Trust in the Context of ME. My #MayAwareness blog post

Keela Too

Senior Member (Voting Rights)
Hope this is okay to share. I've included an audio version of the post too.

"Trust issues run through every level of the ME experience.

Being unable to trust our physical bodies to perform, is just the beginning. Trust, in the context of ME, goes way beyond personal, physical problems. The problem of trust, runs right to the top of our medical establishment."

continues here:

http://sallyjustme.blogspot.co.uk/2018/05/trust-in-context-of-me.html
 
Very nice piece. I particularly enjoyed listening to your dulcet tones Sally very impressive and very relaxing ...have you thought about talking books? Or even better perhaps a collection of our limericks (tasteful ones of course).

Such a big topic ...Trust also also goes as far as other establishment areas ..teachers, social services, PIP assessments, insurance that doesn’t pay out, in fact you could probably write a whole book on it ...I guess no one expects to be so thoroughly put on the scrap heap so quickly by so many people and companies you thought were there to help/protect you.
 
Thank you @Sly Saint @arewenearlythereyet and @Invisible Woman for your kind comments.

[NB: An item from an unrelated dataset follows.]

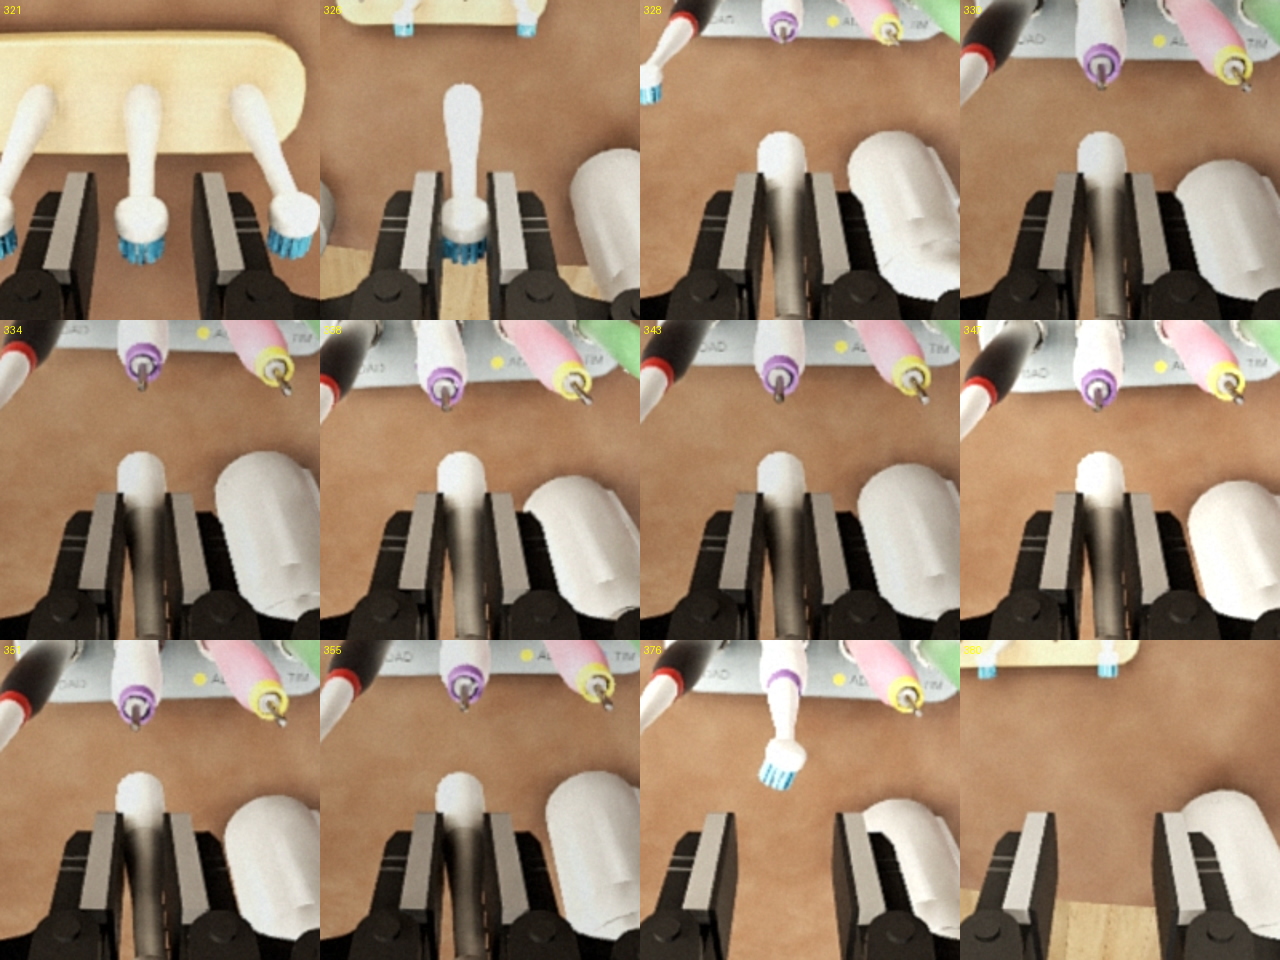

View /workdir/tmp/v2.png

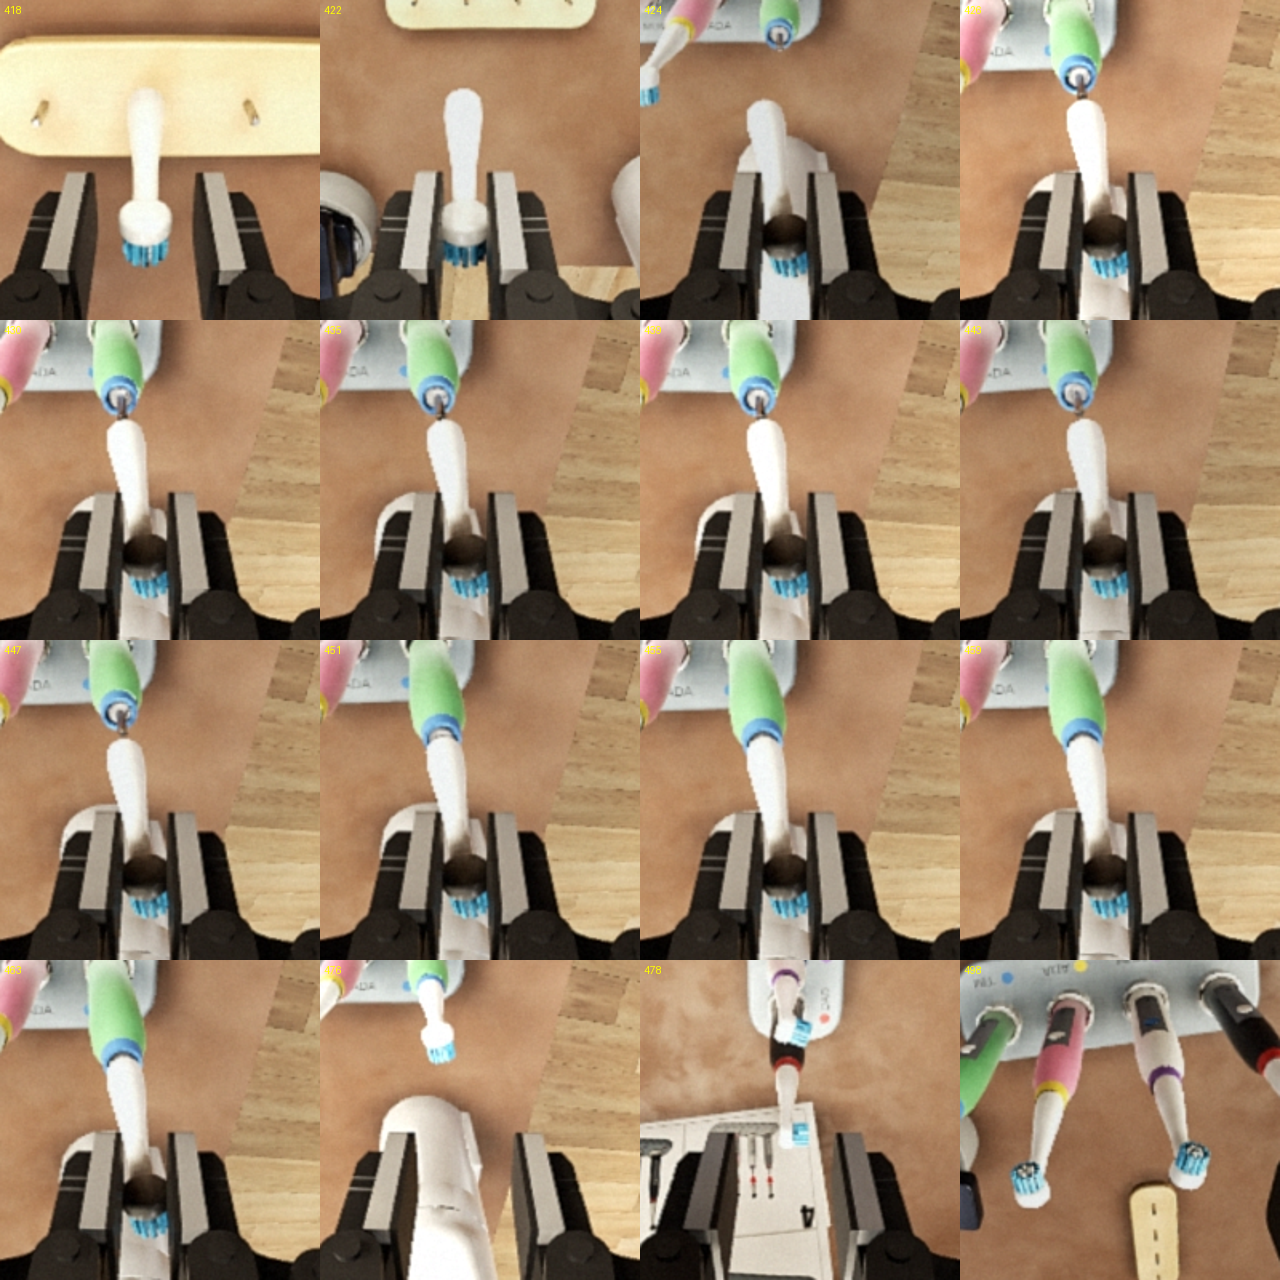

Once I started writing about trust I found there was so MUCH I could write about. I admit I considered tackling the issue of the charities and other organisations in which we are expected to place our trust, but the topic already seemed big enough, and I ran out of energy to go further.

I think the angle about how ME patients are told not to trust the signals from their bodies is particularly pertinent - I'm actually annoyed I didn't think of that angle myself! :)
 
Thank you. The audio seems to have had quite a few listens, so I'm hoping it was useful to some.

It's an interesting testament to my improved stamina these days that I was able to read the whole 8.5 minutes in one single take.

Back in September 2015, when I did the audio for the ePatient presentation shown at Queen's Uni Belfast, I was only able to do the audio in 2 minute chunks. So, in the end that audio (pasted into a powerpoint with images) was a very long project of doing just a little each day over a period of several months.
 
Once I started writing about trust I found there was so MUCH I could write about. I admit I considered tackling the issue of the charities and other organisations in which we are expected to place our trust, but the topic already seemed big enough, and I ran out of energy to go further.

This piece might have bits of what you want to say. https://blog.ted.com/how-to-trust-intelligently/
 
There is also the most sinister (for me) part, where vulnerable patients are told not to trust what their own bodies are telling them, that they are not reliable witnesses to their own lived experience.

The damage to their health, their relationships is hard to express.

This is what I now realise happened to me. By professionals who were very nice and I believe, in some cases at least, genuinely trying to help. It wasn't outright, I was never told "it's all in your head" in those or equivalent words. Just gently told that pain after exertion (e.g. walking to the loo) is normal, that I shouldn't shield myself from noise as this will only make things worse etc..
I've been meaning to write a letter to my first CBT therapist, she still has CFS listed under her specialties..

Will go listen to audio now, thanks @Keela Too really good to have a recording.
 
In light of recent revelations about the new alliance being formed, I was just thinking where would we be if everyone had just gone along with what we were being told (or not told).
There would have been no questioning about the PACE trial, Esther Crawley would be heading up the MEGA project, with Peter White as advisor. The decision not to update the NICE guidelines would not have been reconsidered, David Tuller would not have been funded, and UNREST would have just been another documentary about chronic fatigue.............
 
This piece might have bits of what you want to say. https://blog.ted.com/how-to-trust-intelligently/
Thank you for this, too. I personally think trust is an important topic.

I like this from @Luther Blissett's link:
Sensible people want to place their trust where it is deserved. They also want to place their mistrust where it is deserved. They want well-directed trust and mistrust.
That is exactly what I think.

I once spoke to a psychotherapist, and we had a conflict. I told her right now she doesn't give me any reason to trust her, so I won't, and she insisted I simply cannot trust and that I had to learn it (what a standard sentence of therapists...this deepened my mistrust and disgust for her). I never went to her again.

I learnt one thing from this: " Trust" is often misused by power people; by forcing others to "trust" them, even blindly, they can control and dominate people.

I know from this psychotherapist that she is a very dominant person (I knew a friend that worked with her), so I admit that I had more mistrust than I would have had without that knowledge. To be fair, she very clearly said that in her view the doctor is the master and the patient has to follow. Well...not for me.

I can only motivate people to trust themselves - their feelings and thoughts - and not to succumb to that crap that some or even many psychotherapists say, "you cannot trust yourself because you - and your feelings and thoughts - are sick; I have to correct that".